Sunday, October 12, 2008

Kimkins Chock Full of Veggies Meatloaf


Who doesn't love meatloaf? It's the ultimate comfort food and everyone's grandma has their their own secret recipe carefully handed down through the generations.

Try this low fat low carb Kimkins variation that cuts the fat calories from the traditional dishes and adds a nutrient punch because it's "chockful" of veggies! Save on carbs by topping with salsa instead of catsup.

Bake in muffins tins for individual servings ideal for freezing for work lunches or lazy weekend quick dinners. Also delicious crumbled in beef broth for instant soup!

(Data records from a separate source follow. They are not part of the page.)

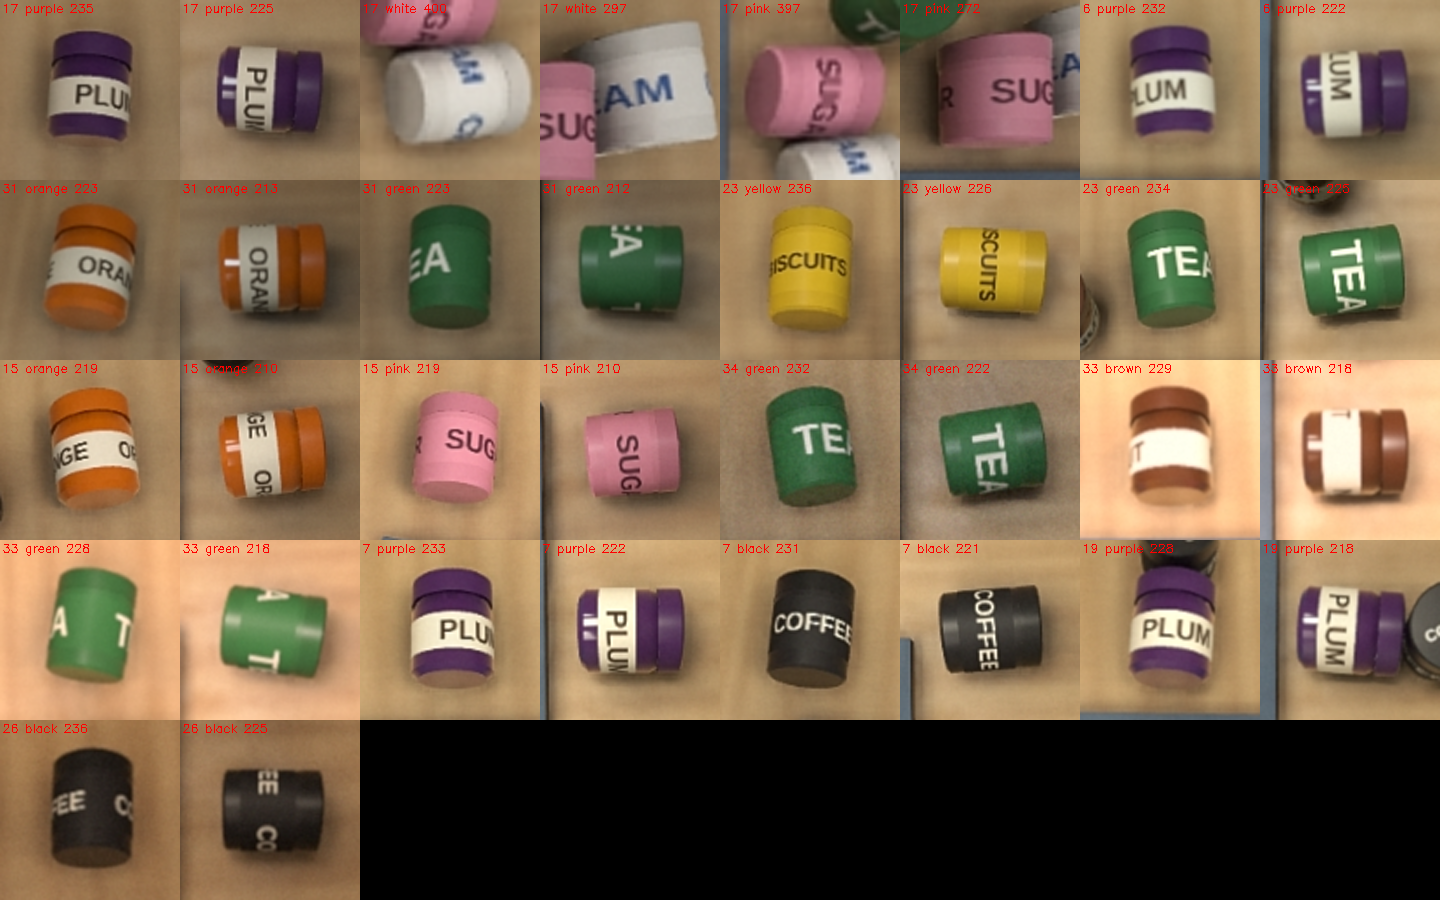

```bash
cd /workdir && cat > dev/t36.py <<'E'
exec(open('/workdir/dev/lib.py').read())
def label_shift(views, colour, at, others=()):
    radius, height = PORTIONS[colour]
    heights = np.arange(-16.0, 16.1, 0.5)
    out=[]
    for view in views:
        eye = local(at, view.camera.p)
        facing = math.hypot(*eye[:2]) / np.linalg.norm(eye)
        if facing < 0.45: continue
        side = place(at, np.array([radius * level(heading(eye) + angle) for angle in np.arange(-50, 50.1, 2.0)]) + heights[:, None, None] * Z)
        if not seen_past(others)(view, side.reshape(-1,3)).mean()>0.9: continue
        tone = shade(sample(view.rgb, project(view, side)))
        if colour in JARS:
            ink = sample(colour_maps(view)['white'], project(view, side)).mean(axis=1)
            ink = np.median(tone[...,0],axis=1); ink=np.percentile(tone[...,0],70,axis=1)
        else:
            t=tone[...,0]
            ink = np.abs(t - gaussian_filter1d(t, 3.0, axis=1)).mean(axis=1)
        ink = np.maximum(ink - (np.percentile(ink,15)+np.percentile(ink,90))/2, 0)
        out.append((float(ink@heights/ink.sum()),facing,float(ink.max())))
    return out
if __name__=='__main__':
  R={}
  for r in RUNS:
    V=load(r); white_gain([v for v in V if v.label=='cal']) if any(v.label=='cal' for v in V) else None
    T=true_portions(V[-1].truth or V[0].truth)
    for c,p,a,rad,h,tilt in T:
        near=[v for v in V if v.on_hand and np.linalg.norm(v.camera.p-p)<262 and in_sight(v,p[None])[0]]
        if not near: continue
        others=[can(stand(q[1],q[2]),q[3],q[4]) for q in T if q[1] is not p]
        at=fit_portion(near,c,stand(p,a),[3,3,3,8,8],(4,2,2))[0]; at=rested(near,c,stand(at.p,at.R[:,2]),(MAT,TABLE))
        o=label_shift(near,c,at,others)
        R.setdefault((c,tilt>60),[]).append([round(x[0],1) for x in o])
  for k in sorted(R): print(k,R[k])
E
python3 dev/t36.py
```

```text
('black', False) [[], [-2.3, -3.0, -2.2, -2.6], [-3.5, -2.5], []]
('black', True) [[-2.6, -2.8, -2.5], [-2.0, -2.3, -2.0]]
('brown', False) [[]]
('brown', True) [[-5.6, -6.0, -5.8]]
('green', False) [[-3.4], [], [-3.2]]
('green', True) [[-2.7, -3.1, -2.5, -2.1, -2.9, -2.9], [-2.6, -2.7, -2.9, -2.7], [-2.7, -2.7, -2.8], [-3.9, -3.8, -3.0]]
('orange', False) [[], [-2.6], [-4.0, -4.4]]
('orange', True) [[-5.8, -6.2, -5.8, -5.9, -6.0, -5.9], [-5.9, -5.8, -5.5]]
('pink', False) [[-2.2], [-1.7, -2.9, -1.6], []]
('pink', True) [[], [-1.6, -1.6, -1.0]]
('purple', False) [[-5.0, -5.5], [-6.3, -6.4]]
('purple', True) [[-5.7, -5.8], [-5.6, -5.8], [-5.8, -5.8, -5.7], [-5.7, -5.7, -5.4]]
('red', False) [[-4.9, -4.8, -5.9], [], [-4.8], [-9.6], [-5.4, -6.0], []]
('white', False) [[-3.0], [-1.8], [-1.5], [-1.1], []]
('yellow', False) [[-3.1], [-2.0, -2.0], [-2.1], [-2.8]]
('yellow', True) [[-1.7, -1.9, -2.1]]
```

Ingredients (makes 12 muffins)
  • 1 lb extra lean ground beef
  • 1 lb ground turkey breast
  • 1/2 cup onion, finely chopped
  • 1/2 cup frozen spinach, defrosted & finely chopped
  • 1/2 cup red bell pepper, finely chopped
  • 1/4 cup parsley or cilantro, chopped
  • 1/4 cup parmesan cheese, grated or shredded
  • 1/4 cup salsa (optional)
  • 4 baby carrots, minced
  • 1 egg + 2 egg whites, well beaten
  • 1 tsp Worcestershire sauce
  • 1 tsp each garlic powder, onion powder & ground sage
  • 1 tsp fennel seed, crushed (optional but worth it!)
  • 1 tsp each black pepper & salt
  • 1/4 tsp cayenne powder
Preheat oven to 350 degrees. Mix ground beef and turkey together. Add other ingredients and mix well. Divide evenly into ungreased 12 muffin tins. Top each muffin with a small amount of salsa. Bake for 30 minutes, let stand for 5 minutes. Serve hot and enjoy!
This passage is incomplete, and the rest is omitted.